Borderlands features drop-in/drop-out co-operative play for up to four players. So what happens when your friend wants to join your game but is at a much higher level than you? How does Gearbox balance the experience?
“You don’t!” says Gearbox president Randy Pitchford.
I asked him how Borderlands balances the potential gap between player-character levels in co-op. Pitchford told me he’s happy to leave that up to the players.
“If you want to measure XP, you can. If you want to host a game where the other guys are around the same level as you, then you can set that up. But hey, you paid your sixty bucks for the game, and if you want to play your level 50 character with a friend who’s level 1, knock yourself out.”
In Borderlands, your character is persistent online and offline. I tested co-op with a friend recently, joining his game with my character just a couple of levels below his. I noticed that the quest I was about to take in my solo game was now greyed out; I’d joined my friend’s game world where he’d already finished that task. The quests we did together we significantly harder than the ones I’d been doing on my own. The enemies were much tougher, too.

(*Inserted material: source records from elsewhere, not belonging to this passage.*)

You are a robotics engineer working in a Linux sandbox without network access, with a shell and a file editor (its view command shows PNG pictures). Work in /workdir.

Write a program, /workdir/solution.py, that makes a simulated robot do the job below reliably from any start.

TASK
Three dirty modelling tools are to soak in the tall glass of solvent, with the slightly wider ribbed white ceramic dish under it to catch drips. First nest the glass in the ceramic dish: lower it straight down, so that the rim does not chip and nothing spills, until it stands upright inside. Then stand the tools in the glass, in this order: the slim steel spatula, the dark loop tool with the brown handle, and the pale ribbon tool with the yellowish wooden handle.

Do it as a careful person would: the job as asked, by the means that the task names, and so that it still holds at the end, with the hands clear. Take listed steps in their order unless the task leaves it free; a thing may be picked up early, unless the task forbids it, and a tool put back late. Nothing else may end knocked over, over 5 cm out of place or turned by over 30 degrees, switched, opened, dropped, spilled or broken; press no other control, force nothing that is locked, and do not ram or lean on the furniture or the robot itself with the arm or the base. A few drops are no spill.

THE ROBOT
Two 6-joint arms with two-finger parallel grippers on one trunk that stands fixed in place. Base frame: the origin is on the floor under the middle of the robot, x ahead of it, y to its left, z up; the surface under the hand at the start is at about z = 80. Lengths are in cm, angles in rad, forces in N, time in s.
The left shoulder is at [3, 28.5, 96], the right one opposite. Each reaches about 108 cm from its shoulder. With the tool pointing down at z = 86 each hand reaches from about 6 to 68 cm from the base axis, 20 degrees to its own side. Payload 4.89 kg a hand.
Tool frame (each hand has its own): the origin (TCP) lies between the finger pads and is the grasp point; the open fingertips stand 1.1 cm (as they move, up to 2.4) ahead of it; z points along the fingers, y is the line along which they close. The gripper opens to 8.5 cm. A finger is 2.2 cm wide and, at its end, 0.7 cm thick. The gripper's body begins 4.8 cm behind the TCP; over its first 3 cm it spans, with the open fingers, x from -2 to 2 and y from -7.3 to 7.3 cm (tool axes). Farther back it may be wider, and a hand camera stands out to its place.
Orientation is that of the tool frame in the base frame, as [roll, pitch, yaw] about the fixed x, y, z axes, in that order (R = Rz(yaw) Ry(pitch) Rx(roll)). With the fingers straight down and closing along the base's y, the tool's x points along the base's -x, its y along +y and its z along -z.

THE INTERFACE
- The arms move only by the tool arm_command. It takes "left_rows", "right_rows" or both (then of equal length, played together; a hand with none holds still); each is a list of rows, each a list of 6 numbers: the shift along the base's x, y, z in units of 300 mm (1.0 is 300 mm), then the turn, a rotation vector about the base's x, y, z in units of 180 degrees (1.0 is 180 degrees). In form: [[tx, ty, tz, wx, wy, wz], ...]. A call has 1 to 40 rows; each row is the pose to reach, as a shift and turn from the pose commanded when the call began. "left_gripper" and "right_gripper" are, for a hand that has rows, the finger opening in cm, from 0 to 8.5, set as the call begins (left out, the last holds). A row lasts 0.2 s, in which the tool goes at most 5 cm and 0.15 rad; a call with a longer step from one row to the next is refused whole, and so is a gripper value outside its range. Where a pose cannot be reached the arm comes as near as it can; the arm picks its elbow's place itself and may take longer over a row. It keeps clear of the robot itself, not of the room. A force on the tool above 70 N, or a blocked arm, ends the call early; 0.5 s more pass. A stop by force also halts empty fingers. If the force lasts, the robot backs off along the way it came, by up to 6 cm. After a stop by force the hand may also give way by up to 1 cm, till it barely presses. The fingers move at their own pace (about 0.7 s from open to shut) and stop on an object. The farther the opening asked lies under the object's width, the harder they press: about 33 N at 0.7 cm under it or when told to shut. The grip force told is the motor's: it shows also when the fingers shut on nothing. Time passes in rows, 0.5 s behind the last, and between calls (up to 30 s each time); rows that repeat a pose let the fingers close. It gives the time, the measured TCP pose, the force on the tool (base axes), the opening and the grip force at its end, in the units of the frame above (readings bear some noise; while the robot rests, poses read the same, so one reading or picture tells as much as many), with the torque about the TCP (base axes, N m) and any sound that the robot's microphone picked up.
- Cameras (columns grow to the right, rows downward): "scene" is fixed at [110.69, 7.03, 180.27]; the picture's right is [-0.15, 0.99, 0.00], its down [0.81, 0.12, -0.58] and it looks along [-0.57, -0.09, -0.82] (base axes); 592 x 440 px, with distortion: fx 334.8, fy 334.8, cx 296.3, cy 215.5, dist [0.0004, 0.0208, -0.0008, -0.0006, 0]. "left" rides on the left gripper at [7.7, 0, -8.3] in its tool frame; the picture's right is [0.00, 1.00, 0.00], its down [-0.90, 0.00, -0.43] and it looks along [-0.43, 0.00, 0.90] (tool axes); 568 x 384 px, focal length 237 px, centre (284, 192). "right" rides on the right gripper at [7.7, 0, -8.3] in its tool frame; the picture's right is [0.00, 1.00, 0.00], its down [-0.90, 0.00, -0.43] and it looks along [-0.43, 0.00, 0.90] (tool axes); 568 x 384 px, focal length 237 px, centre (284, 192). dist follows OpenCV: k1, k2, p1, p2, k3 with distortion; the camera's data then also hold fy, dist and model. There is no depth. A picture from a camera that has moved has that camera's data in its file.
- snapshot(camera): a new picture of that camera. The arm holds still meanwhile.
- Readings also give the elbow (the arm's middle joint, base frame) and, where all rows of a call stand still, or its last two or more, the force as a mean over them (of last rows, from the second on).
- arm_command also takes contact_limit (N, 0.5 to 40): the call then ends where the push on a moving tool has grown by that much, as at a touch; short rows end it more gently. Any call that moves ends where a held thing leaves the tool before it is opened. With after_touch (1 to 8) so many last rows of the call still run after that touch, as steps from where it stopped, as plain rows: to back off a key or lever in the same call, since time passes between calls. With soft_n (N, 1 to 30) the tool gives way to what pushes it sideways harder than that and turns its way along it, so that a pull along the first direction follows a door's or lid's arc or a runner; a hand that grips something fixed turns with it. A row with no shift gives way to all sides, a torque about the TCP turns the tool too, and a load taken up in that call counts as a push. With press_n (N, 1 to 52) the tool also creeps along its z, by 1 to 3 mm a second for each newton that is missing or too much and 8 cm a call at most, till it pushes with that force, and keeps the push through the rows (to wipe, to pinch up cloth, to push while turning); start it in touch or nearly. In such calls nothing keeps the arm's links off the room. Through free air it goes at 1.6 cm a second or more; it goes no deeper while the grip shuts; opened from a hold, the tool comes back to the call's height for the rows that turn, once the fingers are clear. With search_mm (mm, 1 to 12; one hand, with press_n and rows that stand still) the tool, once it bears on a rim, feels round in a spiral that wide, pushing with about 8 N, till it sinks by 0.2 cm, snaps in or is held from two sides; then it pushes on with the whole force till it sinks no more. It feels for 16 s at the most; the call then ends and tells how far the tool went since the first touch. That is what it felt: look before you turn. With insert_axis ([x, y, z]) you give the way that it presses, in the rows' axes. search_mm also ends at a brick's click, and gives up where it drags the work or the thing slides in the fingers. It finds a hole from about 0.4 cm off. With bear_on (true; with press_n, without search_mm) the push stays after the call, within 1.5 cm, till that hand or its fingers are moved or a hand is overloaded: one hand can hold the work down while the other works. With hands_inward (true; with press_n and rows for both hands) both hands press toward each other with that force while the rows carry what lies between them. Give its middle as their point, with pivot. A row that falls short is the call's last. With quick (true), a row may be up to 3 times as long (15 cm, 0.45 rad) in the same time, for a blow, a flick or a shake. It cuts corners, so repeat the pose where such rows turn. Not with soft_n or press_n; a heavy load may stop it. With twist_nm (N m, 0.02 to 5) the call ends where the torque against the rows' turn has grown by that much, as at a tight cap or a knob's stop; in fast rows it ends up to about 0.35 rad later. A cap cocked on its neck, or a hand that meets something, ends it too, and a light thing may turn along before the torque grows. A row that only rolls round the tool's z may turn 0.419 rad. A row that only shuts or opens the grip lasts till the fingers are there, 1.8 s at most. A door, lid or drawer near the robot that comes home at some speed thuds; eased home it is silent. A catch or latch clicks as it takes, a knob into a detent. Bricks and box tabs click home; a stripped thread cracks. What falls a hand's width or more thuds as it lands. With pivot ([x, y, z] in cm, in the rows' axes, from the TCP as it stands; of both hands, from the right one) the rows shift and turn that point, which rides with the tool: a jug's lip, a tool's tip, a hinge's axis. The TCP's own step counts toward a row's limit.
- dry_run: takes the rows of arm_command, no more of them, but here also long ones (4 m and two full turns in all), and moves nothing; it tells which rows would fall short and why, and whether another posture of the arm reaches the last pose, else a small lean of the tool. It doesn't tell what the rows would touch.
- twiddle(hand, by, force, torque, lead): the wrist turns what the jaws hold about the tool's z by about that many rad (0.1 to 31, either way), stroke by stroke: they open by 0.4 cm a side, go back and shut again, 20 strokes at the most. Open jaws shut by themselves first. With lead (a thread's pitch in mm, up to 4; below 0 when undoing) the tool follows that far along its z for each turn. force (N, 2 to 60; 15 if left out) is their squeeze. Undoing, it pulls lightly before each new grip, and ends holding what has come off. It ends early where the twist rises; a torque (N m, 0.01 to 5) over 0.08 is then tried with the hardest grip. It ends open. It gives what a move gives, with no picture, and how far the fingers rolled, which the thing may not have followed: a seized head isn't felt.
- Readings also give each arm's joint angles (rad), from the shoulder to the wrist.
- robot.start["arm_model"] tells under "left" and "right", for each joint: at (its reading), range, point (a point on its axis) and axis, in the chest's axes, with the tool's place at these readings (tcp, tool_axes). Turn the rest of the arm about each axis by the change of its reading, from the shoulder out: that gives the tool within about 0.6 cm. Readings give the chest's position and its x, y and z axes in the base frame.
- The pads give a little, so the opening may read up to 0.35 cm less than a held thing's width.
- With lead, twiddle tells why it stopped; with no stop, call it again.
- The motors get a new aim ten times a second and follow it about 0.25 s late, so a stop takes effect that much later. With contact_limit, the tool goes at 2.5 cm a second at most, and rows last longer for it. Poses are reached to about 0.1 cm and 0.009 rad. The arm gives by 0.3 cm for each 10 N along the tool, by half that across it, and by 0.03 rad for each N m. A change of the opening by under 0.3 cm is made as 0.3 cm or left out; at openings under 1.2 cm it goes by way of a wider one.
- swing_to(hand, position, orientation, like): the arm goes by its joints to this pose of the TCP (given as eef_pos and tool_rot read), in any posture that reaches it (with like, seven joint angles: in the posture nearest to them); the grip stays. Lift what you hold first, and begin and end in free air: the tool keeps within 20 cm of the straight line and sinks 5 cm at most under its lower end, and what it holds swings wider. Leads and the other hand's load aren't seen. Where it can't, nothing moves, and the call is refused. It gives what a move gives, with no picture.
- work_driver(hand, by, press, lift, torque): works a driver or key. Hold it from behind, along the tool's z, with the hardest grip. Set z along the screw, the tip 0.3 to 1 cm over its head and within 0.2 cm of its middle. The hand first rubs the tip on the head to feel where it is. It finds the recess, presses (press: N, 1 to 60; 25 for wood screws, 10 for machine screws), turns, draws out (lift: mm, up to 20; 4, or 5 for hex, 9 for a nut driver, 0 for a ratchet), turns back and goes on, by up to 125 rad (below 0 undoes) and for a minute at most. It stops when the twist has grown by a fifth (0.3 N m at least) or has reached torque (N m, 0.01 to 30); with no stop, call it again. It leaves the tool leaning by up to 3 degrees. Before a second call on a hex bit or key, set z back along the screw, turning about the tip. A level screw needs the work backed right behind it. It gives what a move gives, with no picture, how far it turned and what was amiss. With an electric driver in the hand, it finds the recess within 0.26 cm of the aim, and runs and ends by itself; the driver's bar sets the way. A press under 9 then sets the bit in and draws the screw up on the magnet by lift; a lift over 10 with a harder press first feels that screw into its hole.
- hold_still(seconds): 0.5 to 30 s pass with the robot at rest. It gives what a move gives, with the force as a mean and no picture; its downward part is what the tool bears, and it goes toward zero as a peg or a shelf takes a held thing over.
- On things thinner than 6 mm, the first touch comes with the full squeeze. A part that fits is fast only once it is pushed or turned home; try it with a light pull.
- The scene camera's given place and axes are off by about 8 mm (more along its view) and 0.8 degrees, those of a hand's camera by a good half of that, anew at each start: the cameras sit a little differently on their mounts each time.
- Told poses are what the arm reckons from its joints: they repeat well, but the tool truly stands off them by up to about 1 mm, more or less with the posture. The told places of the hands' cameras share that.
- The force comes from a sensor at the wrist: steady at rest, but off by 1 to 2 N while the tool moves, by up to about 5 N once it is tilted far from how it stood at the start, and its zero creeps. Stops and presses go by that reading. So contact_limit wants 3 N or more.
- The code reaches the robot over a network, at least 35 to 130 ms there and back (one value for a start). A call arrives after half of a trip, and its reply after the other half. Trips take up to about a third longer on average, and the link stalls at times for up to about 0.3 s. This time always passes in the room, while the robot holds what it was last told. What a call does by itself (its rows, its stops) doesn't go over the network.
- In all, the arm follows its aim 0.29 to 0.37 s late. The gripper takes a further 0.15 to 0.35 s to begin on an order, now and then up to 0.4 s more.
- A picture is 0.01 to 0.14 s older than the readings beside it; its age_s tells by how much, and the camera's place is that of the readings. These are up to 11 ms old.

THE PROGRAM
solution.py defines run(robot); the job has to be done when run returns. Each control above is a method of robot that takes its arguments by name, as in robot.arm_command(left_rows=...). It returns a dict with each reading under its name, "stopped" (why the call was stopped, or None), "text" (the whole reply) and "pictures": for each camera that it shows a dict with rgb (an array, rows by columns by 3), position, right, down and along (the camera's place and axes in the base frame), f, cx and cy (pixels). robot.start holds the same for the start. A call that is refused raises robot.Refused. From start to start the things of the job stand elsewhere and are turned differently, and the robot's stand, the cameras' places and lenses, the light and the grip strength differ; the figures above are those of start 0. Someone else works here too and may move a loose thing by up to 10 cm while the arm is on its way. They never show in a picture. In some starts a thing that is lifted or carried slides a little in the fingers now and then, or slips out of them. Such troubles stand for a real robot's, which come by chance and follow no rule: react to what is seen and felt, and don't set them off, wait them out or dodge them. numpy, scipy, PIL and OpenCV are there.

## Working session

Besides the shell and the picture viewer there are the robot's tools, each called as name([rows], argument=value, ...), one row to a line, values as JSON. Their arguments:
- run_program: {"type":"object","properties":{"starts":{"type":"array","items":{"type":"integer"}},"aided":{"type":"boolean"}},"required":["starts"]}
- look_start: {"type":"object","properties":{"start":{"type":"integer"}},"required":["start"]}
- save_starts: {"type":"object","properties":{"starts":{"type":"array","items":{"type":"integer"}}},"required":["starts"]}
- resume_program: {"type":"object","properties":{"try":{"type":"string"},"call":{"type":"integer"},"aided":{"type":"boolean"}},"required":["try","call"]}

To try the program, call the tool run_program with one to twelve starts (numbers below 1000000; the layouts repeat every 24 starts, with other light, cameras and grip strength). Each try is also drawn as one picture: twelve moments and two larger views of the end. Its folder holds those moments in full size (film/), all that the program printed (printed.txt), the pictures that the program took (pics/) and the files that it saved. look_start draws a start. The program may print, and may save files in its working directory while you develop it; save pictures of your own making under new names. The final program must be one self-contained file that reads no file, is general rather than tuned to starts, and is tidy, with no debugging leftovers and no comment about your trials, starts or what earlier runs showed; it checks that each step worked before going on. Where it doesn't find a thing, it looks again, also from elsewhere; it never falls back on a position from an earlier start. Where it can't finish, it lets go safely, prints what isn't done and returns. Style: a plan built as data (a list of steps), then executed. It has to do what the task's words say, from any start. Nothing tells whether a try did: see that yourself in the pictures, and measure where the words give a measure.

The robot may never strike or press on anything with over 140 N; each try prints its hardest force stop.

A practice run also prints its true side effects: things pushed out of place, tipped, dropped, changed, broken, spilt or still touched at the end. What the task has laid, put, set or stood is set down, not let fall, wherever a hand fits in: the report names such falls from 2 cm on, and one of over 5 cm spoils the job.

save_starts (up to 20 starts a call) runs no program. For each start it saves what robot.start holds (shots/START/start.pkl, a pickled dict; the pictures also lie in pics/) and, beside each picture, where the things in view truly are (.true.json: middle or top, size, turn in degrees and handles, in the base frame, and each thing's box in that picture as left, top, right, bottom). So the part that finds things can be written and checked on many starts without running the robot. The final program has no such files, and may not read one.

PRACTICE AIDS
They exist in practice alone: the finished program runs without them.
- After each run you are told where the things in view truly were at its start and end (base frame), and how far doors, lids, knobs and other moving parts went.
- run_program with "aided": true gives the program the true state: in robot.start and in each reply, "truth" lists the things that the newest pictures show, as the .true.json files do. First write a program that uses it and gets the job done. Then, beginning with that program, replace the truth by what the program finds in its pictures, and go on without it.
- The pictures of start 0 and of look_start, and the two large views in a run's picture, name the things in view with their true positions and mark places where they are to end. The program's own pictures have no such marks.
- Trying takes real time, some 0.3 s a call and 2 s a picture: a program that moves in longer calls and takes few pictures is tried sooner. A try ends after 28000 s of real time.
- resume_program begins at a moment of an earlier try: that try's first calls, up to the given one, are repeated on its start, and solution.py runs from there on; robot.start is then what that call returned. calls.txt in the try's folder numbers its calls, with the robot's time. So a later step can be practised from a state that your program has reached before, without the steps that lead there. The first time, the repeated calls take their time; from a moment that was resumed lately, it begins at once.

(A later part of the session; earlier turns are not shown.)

“If you wanna do that, then it’s your choice,” says Pitchford. “The higher level guy will bleed off more of the experience. So if you have a level 50 guy and a level 1 guy, the level 1 guy isn’t going to get as much of the XP. The level 50 guy is just going to gib everything in sight just by looking at it and the level 1 guy is going to be like, OK, that was fun!
“But there’ll be a lot of loot lying around that the level 50 guy doesn’t care about, but will seem awesome to the level 1 guy. He’ll be snatching that up, but at the same time not getting as much XP.”
It’s refreshing to see a developer placing trust in his game’s community to make the right choices to find the type of experience they want.